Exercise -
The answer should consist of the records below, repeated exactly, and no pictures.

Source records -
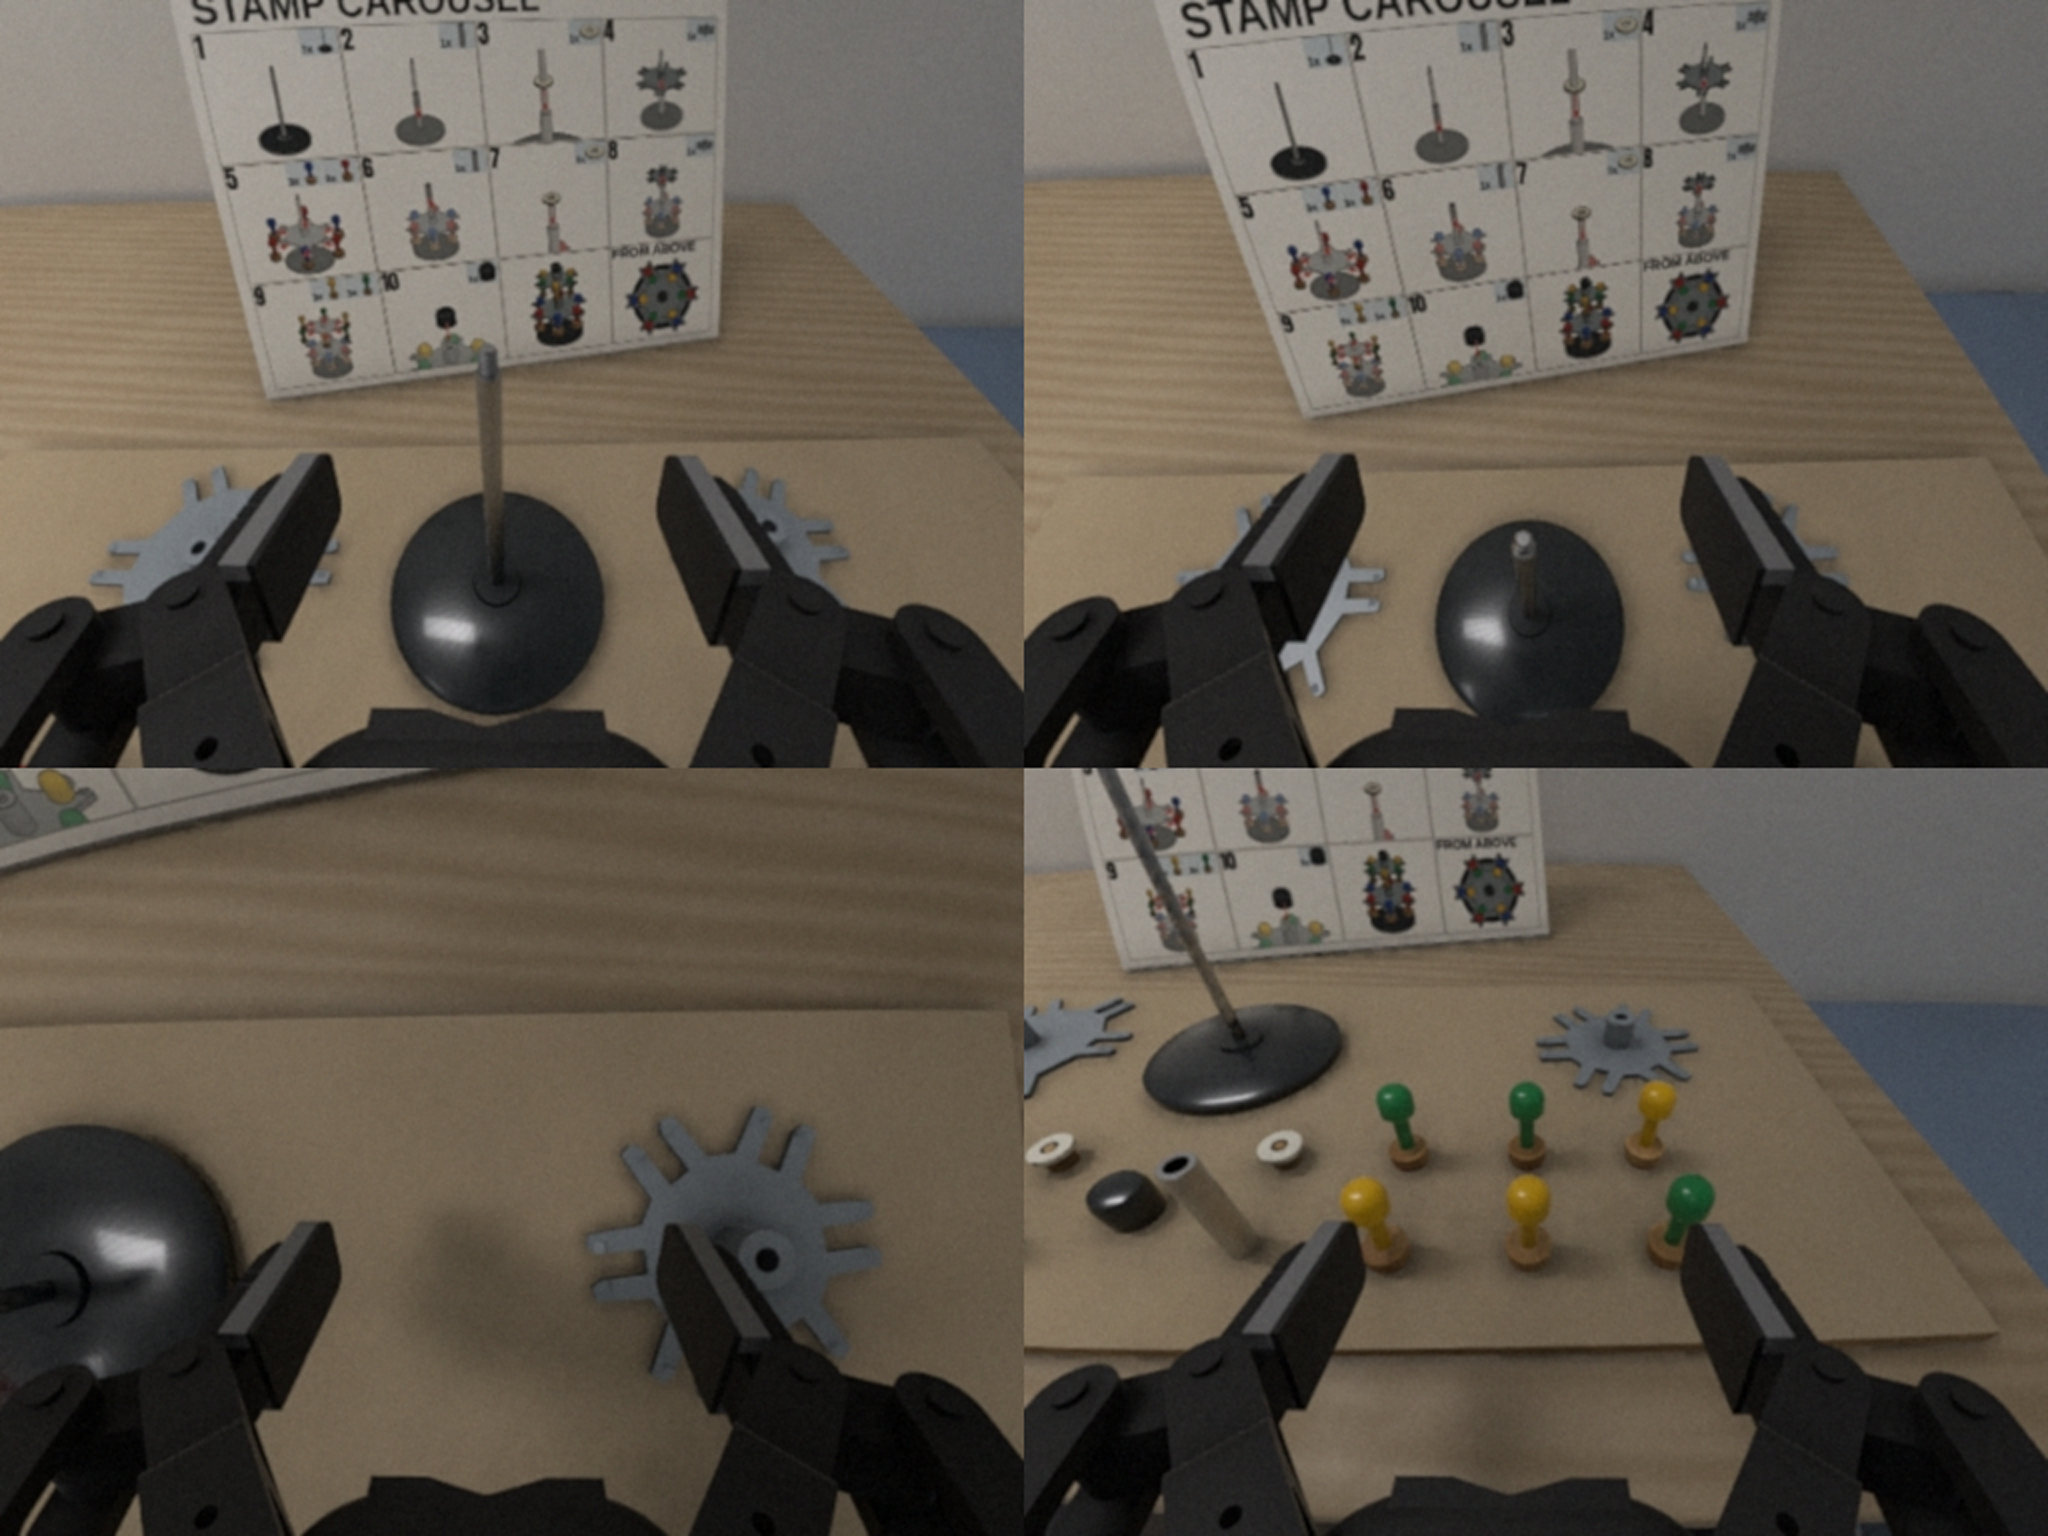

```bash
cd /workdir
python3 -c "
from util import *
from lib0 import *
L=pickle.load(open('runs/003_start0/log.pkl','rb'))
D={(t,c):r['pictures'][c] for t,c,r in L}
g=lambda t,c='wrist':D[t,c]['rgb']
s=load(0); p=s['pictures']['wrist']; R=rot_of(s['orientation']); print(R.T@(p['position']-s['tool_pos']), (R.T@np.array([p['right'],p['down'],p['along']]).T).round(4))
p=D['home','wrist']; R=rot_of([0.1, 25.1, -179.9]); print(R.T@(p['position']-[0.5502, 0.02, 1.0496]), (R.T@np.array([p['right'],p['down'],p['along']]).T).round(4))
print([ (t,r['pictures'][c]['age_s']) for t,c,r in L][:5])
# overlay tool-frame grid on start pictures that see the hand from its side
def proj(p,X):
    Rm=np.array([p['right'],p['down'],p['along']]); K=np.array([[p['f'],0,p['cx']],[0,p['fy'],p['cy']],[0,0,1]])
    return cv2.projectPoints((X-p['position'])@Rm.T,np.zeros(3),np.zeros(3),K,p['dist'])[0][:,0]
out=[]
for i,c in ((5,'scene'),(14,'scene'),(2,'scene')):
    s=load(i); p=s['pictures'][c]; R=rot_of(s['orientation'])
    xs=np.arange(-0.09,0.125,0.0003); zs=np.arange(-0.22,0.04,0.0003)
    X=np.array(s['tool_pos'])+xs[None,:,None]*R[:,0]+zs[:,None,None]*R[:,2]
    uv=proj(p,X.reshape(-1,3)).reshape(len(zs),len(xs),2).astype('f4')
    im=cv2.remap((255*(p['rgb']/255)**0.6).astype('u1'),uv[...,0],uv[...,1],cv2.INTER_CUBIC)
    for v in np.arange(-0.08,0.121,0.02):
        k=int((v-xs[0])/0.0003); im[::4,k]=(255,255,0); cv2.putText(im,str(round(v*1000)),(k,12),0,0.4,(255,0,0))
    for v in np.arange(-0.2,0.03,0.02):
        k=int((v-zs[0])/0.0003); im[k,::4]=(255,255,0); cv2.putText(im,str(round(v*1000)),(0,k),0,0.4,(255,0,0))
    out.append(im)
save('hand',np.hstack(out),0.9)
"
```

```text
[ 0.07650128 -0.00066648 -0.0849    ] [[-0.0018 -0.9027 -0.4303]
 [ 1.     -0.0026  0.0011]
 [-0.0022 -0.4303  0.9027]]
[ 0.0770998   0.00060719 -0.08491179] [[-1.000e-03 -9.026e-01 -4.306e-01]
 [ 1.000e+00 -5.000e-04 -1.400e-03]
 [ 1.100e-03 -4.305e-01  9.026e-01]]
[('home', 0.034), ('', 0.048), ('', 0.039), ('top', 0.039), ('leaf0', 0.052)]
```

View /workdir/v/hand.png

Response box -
```bash
cd /workdir
python3 -c "
from util import *
from lib0 import *
L=pickle.load(open('runs/003_start0/log.pkl','rb'))
D={(t,c):r['pictures'][c] for t,c,r in L}
g=lambda t,c='wrist':D[t,c]['rgb']
s=load(0); p=s['pictures']['wrist']; R=rot_of(s['orientation']); print(R.T@(p['position']-s['tool_pos']), (R.T@np.array([p['right'],p['down'],p['along']]).T).round(4))
p=D['home','wrist']; R=rot_of([0.1, 25.1, -179.9]); print(R.T@(p['position']-[0.5502, 0.02, 1.0496]), (R.T@np.array([p['right'],p['down'],p['along']]).T).round(4))
print([ (t,r['pictures'][c]['age_s']) for t,c,r in L][:5])
# overlay tool-frame grid on start pictures that see the hand from its side
def proj(p,X):
    Rm=np.array([p['right'],p['down'],p['along']]); K=np.array([[p['f'],0,p['cx']],[0,p['fy'],p['cy']],[0,0,1]])
    return cv2.projectPoints((X-p['position'])@Rm.T,np.zeros(3),np.zeros(3),K,p['dist'])[0][:,0]
out=[]
for i,c in ((5,'scene'),(14,'scene'),(2,'scene')):
    s=load(i); p=s['pictures'][c]; R=rot_of(s['orientation'])
    xs=np.arange(-0.09,0.125,0.0003); zs=np.arange(-0.22,0.04,0.0003)
    X=np.array(s['tool_pos'])+xs[None,:,None]*R[:,0]+zs[:,None,None]*R[:,2]
    uv=proj(p,X.reshape(-1,3)).reshape(len(zs),len(xs),2).astype('f4')
    im=cv2.remap((255*(p['rgb']/255)**0.6).astype('u1'),uv[...,0],uv[...,1],cv2.INTER_CUBIC)
    for v in np.arange(-0.08,0.121,0.02):
        k=int((v-xs[0])/0.0003); im[::4,k]=(255,255,0); cv2.putText(im,str(round(v*1000)),(k,12),0,0.4,(255,0,0))
    for v in np.arange(-0.2,0.03,0.02):
        k=int((v-zs[0])/0.0003); im[k,::4]=(255,255,0); cv2.putText(im,str(round(v*1000)),(0,k),0,0.4,(255,0,0))
    out.append(im)
save('hand',np.hstack(out),0.9)
"
```

```text
[ 0.07650128 -0.00066648 -0.0849    ] [[-0.0018 -0.9027 -0.4303]
 [ 1.     -0.0026  0.0011]
 [-0.0022 -0.4303  0.9027]]
[ 0.0770998   0.00060719 -0.08491179] [[-1.000e-03 -9.026e-01 -4.306e-01]
 [ 1.000e+00 -5.000e-04 -1.400e-03]
 [ 1.100e-03 -4.305e-01  9.026e-01]]
[('home', 0.034), ('', 0.048), ('', 0.039), ('top', 0.039), ('leaf0', 0.052)]
```

View /workdir/v/hand.png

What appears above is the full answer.